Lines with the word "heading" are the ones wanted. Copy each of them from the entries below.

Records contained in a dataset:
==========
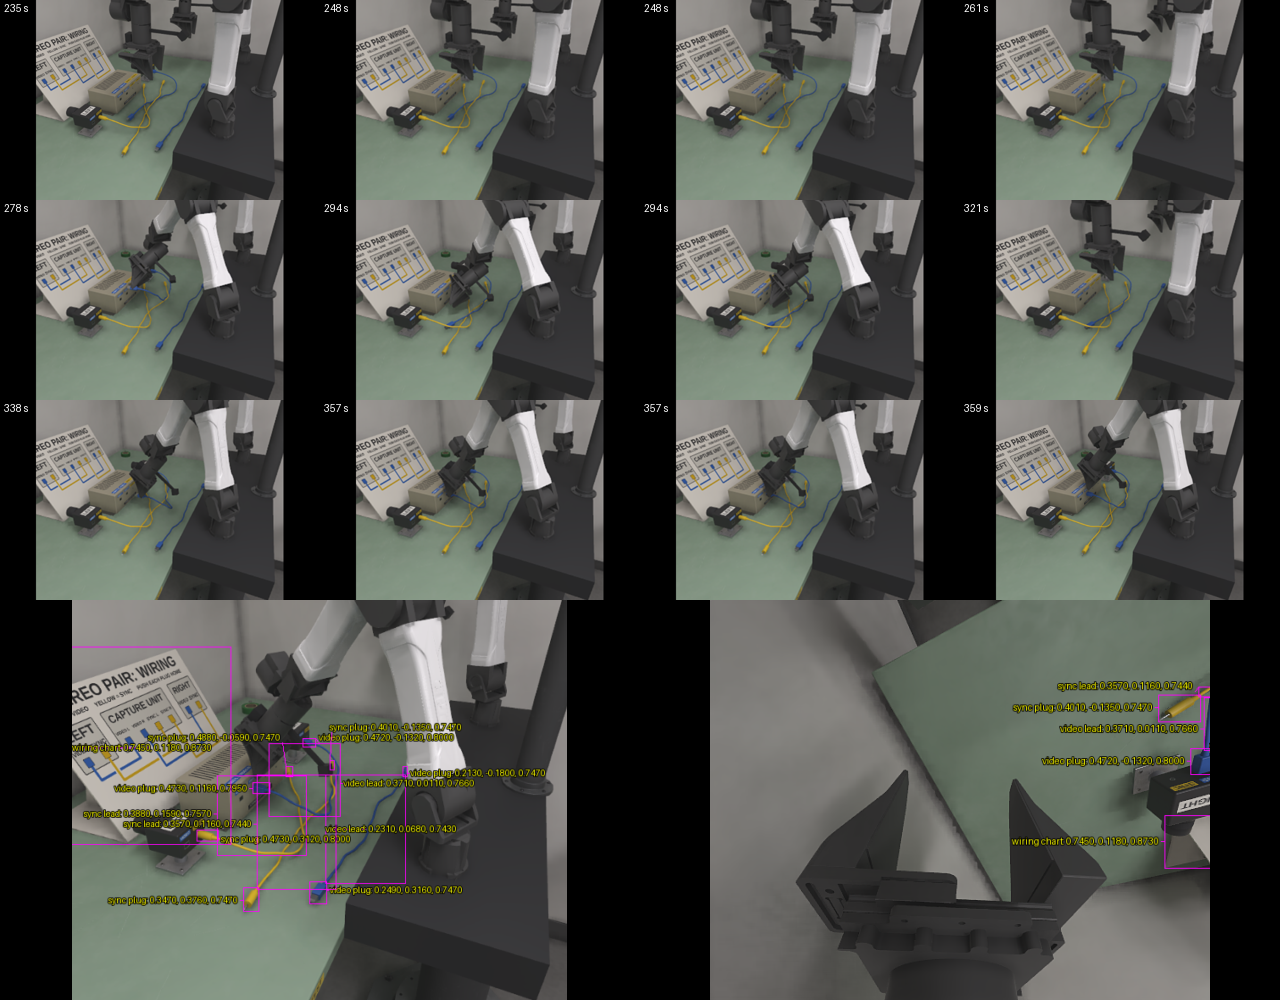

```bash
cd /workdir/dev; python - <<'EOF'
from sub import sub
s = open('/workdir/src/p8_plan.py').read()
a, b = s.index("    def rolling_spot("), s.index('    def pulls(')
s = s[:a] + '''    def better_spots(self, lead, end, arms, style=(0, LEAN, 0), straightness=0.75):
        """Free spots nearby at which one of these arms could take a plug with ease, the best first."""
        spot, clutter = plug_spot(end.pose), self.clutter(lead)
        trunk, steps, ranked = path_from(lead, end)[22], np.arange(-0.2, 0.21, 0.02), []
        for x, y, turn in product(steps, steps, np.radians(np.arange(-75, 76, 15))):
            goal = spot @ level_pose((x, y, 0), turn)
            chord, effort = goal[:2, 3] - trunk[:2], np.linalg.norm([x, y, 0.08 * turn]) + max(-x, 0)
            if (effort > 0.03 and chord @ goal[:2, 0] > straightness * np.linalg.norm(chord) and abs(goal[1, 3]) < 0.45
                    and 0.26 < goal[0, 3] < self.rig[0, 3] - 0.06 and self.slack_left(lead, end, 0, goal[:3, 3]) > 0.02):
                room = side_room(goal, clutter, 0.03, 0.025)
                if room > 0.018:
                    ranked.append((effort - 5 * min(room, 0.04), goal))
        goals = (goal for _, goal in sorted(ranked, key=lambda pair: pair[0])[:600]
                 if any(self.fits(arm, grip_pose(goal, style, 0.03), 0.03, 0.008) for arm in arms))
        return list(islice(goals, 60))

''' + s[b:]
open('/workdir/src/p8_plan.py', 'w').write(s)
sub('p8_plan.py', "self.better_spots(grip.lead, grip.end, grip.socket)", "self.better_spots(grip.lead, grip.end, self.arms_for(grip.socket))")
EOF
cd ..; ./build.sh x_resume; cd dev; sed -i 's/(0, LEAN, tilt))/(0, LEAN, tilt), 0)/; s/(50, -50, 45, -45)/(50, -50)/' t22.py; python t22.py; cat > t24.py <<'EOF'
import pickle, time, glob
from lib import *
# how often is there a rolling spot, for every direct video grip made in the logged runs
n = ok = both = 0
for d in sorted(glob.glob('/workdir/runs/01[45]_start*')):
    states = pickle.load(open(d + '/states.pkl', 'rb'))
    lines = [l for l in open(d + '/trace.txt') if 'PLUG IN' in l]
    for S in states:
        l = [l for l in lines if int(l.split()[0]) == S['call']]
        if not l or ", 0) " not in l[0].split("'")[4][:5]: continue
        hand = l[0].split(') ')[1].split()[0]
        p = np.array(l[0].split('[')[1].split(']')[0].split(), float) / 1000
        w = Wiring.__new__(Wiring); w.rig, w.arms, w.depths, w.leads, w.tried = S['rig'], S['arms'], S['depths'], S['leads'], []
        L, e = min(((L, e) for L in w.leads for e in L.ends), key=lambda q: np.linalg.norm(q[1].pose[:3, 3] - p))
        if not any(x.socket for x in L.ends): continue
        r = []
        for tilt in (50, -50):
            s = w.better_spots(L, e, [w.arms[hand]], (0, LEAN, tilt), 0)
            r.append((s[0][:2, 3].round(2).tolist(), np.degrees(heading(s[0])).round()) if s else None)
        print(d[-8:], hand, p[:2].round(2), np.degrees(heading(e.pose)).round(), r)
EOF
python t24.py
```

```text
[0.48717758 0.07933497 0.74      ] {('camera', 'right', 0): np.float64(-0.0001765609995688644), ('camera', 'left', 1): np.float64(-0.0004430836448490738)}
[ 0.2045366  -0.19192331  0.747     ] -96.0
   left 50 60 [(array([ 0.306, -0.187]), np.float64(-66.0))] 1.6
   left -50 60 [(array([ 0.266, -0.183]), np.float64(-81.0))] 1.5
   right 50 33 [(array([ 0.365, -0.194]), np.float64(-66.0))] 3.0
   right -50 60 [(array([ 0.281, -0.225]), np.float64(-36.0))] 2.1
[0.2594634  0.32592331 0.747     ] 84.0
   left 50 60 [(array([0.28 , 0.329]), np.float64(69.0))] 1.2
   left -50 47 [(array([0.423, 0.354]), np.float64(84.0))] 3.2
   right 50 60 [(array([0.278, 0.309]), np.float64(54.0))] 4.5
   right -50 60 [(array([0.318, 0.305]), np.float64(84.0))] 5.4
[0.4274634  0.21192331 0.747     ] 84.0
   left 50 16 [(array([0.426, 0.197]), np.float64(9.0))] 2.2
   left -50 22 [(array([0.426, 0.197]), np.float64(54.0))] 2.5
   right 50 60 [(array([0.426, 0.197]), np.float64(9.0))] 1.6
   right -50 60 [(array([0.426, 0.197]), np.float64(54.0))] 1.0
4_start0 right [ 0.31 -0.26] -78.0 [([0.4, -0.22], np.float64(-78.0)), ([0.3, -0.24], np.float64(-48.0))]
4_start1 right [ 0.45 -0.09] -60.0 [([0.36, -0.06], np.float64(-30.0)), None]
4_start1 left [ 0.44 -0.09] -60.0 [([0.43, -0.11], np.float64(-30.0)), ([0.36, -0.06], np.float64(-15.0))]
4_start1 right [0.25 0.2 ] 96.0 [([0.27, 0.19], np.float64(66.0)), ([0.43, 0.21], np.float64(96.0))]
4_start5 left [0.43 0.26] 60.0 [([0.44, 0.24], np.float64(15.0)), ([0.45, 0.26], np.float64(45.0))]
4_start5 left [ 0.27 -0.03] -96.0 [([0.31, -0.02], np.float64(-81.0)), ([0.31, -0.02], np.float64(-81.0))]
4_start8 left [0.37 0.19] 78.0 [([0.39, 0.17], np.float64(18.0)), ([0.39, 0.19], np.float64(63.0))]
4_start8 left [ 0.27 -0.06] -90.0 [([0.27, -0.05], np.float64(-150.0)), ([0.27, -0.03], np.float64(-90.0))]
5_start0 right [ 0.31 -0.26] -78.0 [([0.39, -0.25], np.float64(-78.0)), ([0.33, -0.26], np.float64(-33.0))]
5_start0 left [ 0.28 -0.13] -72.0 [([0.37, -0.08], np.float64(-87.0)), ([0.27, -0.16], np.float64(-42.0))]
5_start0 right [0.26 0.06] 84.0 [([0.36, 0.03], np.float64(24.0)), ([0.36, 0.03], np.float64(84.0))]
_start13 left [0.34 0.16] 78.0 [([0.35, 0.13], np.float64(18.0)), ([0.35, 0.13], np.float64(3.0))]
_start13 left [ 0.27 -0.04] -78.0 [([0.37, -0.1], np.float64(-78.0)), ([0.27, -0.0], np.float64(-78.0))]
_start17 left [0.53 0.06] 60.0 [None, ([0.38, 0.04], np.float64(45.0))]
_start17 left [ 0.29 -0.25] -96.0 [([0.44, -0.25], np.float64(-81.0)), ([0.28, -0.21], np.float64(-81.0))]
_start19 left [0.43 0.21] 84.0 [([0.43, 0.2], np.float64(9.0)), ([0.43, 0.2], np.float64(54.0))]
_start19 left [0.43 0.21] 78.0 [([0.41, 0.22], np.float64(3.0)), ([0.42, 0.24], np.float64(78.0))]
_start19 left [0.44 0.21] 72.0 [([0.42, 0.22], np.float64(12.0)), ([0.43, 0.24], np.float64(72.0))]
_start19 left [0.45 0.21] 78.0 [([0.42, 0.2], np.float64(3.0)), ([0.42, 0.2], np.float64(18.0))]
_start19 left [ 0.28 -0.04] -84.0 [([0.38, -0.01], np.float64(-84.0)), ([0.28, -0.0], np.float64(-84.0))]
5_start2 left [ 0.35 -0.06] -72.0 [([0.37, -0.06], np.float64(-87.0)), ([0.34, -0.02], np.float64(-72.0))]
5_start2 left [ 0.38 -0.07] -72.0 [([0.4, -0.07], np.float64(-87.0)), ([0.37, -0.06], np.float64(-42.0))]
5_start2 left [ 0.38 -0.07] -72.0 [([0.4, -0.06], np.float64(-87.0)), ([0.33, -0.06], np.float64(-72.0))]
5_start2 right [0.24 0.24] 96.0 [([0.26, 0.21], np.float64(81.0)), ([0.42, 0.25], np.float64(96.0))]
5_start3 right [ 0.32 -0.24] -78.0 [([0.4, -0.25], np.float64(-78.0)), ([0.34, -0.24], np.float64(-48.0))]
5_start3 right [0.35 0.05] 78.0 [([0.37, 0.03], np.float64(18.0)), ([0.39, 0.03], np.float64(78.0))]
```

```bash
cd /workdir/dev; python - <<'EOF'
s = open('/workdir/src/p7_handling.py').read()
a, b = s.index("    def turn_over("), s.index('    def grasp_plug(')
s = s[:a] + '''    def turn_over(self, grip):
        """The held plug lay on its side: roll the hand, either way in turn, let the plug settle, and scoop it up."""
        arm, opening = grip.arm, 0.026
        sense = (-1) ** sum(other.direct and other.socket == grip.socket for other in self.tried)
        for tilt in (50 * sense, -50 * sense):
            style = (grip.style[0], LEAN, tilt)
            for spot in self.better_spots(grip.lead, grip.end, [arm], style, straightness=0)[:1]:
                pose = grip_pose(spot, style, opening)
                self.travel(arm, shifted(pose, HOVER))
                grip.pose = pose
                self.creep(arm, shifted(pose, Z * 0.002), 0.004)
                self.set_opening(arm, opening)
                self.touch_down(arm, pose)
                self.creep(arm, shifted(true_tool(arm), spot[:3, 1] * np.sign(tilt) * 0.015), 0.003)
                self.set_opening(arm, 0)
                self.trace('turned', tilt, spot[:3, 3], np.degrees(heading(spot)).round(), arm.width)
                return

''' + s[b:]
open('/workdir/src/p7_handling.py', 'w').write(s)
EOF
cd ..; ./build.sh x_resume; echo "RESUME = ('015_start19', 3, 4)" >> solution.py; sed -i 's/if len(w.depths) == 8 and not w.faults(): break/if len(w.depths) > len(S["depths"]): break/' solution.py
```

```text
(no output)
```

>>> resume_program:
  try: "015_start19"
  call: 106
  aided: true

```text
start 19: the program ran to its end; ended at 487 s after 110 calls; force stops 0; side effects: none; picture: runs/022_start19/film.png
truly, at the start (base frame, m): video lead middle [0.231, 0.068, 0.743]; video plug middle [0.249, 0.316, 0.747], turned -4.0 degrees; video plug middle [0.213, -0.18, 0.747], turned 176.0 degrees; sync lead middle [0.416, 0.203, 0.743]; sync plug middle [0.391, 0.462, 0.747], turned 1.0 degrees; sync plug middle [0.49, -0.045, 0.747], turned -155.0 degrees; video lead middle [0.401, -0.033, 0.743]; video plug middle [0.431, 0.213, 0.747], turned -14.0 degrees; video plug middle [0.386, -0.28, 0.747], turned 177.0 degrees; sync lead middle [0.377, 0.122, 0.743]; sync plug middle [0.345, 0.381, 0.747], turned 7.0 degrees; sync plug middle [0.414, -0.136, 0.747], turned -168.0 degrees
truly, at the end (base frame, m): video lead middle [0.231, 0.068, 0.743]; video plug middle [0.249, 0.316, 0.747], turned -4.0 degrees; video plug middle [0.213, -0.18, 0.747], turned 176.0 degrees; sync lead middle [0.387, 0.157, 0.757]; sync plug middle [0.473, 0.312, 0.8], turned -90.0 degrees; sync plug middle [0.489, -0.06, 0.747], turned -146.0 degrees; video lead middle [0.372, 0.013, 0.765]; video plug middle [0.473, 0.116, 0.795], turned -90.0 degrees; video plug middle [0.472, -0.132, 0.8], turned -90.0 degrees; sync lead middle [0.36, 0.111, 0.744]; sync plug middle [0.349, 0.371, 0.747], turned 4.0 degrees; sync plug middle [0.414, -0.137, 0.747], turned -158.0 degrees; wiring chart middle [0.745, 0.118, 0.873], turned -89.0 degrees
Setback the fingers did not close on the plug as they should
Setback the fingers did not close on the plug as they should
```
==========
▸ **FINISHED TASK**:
            r.append((s[0][:2, 3].round(2).tolist(), np.degrees(heading(s[0])).round()) if s else None)
        print(d[-8:], hand, p[:2].round(2), np.degrees(heading(e.pose)).round(), r)
                self.trace('turned', tilt, spot[:3, 3], np.degrees(heading(spot)).round(), arm.width)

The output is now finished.